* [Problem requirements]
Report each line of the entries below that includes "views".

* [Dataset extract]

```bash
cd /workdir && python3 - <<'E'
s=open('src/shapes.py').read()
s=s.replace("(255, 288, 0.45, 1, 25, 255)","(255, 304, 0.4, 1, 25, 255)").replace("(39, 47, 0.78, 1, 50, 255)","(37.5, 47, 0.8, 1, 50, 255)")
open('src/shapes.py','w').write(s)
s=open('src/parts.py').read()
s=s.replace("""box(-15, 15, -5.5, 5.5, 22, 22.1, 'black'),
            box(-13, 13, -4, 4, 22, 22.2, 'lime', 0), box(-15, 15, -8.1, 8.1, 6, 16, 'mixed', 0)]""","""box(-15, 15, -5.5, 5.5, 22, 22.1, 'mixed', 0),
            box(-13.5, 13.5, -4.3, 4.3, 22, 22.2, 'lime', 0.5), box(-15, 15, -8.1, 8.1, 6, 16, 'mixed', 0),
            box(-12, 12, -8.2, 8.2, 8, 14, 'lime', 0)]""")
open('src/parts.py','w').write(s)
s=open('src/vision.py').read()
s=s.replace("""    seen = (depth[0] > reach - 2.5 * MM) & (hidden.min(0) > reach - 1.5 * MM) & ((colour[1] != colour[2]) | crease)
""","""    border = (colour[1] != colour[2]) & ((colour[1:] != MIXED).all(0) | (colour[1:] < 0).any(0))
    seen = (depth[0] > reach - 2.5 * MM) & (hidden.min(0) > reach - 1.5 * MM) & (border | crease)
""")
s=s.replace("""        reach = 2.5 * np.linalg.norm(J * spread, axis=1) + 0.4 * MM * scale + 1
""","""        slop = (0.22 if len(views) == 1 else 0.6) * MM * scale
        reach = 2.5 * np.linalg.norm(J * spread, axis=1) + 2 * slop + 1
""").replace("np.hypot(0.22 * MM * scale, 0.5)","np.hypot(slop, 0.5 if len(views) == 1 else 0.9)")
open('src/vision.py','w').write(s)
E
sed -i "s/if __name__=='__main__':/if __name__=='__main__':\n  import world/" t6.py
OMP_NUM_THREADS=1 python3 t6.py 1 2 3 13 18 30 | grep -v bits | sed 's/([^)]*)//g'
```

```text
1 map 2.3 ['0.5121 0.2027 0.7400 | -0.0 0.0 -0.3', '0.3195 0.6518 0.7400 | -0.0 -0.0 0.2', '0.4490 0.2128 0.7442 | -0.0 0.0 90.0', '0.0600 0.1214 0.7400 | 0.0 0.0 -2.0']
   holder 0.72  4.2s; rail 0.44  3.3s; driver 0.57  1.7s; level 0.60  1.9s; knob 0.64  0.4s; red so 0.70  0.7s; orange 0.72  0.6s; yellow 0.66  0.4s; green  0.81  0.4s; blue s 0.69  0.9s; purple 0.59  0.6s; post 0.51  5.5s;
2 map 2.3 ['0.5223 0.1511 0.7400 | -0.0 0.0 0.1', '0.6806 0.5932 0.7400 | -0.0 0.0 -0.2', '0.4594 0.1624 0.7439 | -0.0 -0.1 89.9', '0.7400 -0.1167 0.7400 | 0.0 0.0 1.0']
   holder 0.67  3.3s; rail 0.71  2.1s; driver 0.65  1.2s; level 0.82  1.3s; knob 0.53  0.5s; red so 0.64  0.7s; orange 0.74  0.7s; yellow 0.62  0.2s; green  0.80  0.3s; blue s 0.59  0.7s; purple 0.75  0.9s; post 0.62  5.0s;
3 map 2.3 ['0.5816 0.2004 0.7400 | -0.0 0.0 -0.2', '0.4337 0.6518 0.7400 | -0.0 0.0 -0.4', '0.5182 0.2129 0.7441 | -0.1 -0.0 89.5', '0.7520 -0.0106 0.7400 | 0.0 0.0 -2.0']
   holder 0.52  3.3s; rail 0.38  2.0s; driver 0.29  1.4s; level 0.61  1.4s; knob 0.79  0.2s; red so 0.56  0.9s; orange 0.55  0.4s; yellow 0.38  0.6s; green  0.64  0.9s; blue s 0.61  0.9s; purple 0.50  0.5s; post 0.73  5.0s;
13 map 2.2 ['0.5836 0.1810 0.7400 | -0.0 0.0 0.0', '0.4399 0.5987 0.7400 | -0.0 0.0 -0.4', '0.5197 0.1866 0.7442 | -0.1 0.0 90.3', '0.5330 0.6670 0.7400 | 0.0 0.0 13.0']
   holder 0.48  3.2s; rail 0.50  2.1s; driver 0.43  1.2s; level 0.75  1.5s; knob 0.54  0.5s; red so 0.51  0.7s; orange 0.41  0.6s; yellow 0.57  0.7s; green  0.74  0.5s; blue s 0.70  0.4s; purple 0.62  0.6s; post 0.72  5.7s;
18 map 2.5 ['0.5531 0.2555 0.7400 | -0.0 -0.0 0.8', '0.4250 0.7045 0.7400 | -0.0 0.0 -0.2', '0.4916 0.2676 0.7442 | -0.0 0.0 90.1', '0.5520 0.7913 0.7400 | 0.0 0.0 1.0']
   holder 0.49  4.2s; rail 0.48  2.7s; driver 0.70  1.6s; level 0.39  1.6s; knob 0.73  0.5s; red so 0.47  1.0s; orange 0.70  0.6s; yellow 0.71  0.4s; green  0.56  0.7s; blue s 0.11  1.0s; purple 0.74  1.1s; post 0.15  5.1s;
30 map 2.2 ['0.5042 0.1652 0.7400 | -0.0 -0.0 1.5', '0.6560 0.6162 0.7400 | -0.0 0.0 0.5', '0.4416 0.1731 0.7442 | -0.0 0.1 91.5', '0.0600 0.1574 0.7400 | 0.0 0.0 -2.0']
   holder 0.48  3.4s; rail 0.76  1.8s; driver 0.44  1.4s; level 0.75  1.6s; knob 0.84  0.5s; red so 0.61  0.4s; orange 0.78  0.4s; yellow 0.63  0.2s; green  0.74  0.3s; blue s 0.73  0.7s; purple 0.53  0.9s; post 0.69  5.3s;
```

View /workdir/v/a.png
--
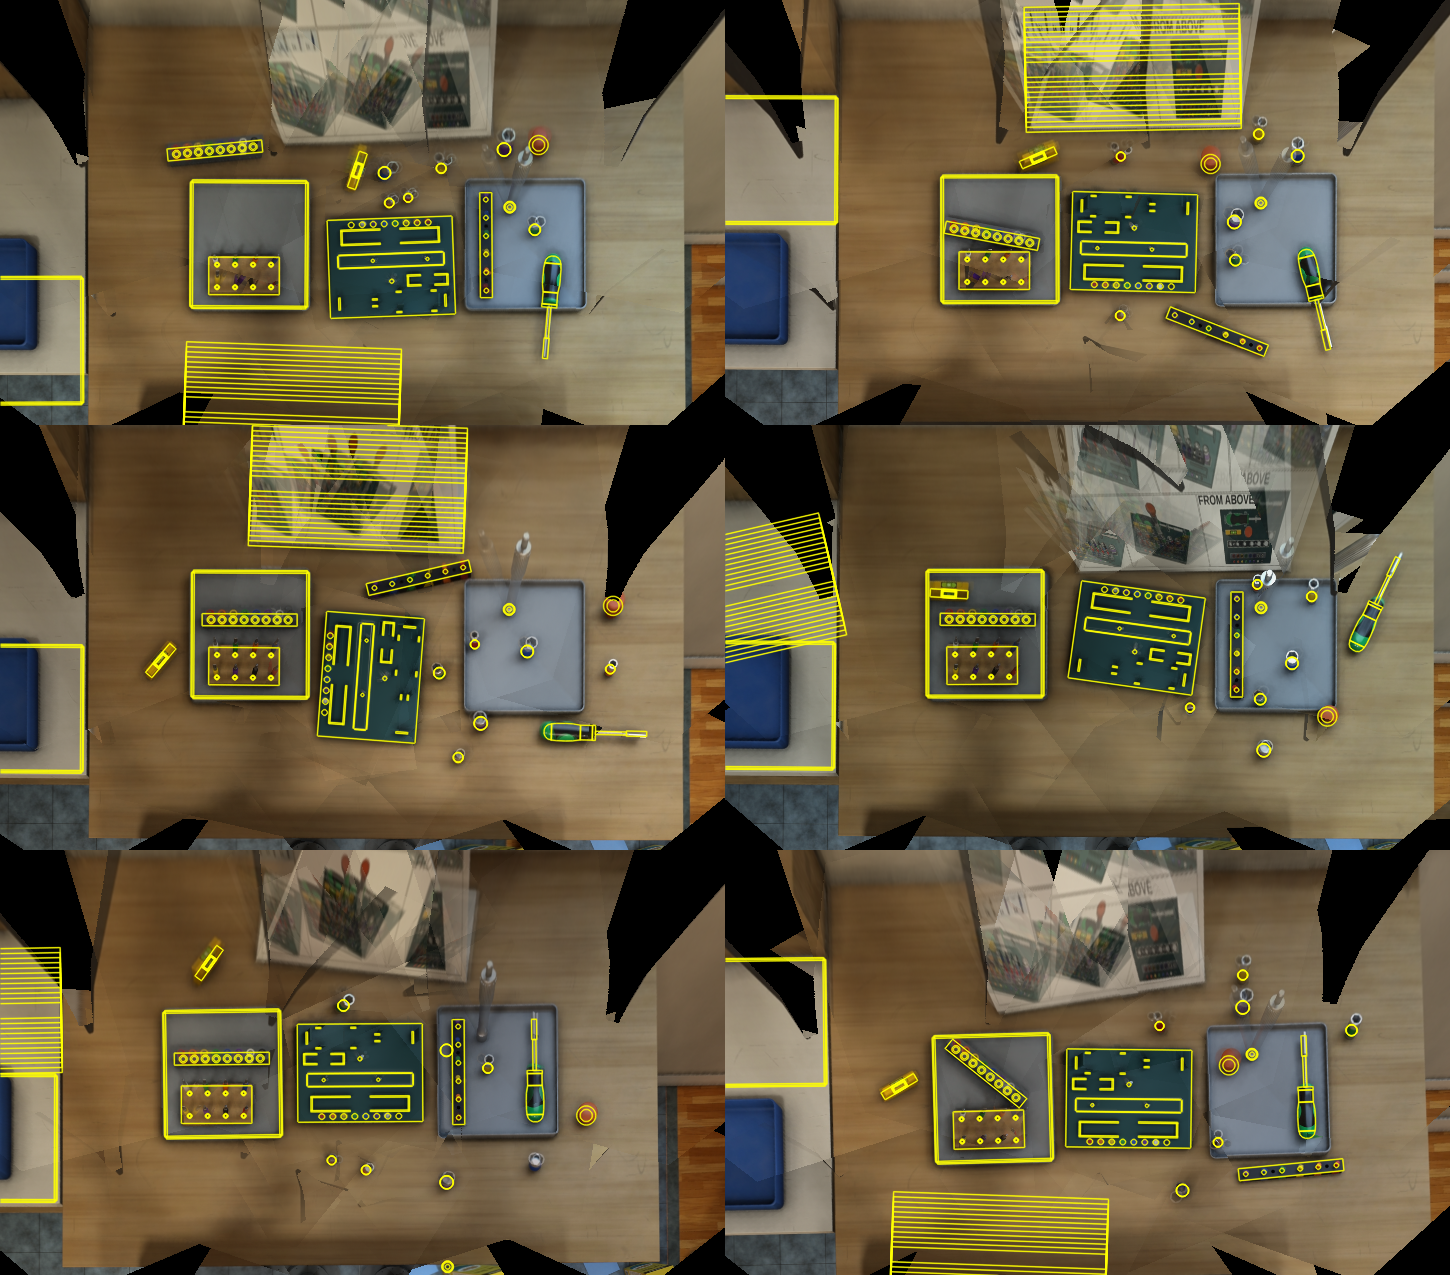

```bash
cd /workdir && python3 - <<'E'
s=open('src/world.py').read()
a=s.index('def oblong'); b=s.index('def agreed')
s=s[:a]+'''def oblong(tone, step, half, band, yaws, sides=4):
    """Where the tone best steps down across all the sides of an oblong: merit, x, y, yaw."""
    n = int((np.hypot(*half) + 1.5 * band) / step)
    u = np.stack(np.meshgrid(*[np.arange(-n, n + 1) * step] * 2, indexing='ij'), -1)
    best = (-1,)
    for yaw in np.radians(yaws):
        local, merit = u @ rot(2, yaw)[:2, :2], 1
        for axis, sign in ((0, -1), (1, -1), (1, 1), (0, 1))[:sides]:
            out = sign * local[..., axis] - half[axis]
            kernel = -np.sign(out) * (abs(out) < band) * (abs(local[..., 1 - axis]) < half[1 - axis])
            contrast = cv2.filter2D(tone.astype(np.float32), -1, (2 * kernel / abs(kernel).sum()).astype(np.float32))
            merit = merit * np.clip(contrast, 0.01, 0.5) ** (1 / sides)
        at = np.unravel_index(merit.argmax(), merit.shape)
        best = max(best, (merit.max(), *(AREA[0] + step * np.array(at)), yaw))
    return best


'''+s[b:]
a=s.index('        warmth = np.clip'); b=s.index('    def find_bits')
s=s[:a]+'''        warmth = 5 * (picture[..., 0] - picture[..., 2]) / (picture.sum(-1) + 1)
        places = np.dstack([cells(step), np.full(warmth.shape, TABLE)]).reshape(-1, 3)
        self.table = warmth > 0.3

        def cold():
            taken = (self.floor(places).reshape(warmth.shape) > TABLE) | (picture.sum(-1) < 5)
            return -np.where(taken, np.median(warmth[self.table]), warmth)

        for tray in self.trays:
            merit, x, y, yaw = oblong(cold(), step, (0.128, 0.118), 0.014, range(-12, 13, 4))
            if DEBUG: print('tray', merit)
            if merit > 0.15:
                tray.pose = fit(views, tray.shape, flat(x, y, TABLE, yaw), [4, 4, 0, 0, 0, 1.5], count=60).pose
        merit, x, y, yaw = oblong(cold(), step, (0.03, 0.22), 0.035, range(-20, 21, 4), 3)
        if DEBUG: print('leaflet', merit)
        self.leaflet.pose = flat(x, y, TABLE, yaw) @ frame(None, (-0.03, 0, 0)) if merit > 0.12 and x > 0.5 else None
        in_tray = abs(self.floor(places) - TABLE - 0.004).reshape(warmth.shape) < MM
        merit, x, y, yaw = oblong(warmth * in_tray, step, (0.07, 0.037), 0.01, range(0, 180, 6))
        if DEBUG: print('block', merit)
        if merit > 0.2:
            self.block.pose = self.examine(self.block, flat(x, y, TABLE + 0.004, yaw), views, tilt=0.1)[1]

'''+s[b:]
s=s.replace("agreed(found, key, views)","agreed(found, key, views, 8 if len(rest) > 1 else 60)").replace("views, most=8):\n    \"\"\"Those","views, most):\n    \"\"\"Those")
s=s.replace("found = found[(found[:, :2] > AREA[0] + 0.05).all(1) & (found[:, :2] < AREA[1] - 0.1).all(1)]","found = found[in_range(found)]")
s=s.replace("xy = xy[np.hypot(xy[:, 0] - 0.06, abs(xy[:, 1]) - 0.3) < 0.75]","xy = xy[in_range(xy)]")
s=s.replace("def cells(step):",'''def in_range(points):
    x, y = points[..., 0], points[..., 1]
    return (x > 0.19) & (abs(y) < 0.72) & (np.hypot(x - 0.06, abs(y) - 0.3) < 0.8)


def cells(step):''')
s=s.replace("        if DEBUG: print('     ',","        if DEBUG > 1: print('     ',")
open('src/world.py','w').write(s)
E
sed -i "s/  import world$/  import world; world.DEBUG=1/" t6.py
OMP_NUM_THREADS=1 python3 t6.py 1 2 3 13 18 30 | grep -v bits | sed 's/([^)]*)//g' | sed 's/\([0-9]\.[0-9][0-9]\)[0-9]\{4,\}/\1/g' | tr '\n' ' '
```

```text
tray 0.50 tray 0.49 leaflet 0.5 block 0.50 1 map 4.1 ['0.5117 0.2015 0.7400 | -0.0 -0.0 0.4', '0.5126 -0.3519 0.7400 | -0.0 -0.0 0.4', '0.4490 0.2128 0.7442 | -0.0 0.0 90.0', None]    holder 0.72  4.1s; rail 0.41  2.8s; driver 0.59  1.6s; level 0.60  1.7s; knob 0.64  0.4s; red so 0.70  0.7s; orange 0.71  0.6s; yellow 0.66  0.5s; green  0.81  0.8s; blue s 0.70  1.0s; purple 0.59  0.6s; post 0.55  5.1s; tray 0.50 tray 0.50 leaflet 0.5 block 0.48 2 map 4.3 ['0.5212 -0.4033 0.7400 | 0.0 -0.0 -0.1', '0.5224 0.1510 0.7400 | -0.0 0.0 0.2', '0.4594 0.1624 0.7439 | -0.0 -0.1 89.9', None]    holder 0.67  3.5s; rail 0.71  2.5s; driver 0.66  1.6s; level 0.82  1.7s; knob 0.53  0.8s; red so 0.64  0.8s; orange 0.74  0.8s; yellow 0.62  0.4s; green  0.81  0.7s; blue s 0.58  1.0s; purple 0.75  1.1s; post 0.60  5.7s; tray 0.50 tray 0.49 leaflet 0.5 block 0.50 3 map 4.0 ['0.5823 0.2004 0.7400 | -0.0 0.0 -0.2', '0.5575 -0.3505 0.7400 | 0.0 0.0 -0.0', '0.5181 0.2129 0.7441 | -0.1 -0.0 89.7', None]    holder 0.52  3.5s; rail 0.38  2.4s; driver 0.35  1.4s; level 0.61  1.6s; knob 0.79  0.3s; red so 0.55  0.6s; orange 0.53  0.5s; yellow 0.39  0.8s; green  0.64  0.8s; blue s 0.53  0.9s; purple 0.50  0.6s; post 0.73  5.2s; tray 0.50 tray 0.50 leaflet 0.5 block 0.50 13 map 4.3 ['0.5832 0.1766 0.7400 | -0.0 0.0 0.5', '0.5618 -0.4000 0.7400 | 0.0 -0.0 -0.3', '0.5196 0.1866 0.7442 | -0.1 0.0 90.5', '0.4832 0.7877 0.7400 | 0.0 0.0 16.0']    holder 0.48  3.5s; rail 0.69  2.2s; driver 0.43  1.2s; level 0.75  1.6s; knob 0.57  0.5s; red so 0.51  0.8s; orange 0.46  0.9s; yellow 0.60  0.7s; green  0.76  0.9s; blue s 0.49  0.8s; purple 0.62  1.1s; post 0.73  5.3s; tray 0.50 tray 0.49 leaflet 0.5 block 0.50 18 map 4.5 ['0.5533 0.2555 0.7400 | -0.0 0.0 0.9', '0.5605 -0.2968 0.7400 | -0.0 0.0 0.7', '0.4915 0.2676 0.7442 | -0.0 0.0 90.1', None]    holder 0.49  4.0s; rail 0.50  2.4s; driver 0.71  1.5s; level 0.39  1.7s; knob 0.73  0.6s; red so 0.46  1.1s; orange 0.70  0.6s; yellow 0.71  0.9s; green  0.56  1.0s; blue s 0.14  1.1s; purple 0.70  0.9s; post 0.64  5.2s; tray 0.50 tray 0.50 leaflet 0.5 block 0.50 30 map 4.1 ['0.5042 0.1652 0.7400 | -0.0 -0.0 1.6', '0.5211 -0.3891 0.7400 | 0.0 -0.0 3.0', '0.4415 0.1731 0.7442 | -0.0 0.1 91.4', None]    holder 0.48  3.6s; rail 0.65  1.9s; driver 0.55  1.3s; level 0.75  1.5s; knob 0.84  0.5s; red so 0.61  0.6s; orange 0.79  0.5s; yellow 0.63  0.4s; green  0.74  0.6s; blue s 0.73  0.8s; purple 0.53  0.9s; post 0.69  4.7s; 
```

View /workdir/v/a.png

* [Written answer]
""","""        slop = (0.22 if len(views) == 1 else 0.6) * MM * scale
""").replace("np.hypot(0.22 * MM * scale, 0.5)","np.hypot(slop, 0.5 if len(views) == 1 else 0.9)")
                tray.pose = fit(views, tray.shape, flat(x, y, TABLE, yaw), [4, 4, 0, 0, 0, 1.5], count=60).pose
            self.block.pose = self.examine(self.block, flat(x, y, TABLE + 0.004, yaw), views, tilt=0.1)[1]
s=s.replace("agreed(found, key, views)","agreed(found, key, views, 8 if len(rest) > 1 else 60)").replace("views, most=8):\n    \"\"\"Those","views, most):\n    \"\"\"Those")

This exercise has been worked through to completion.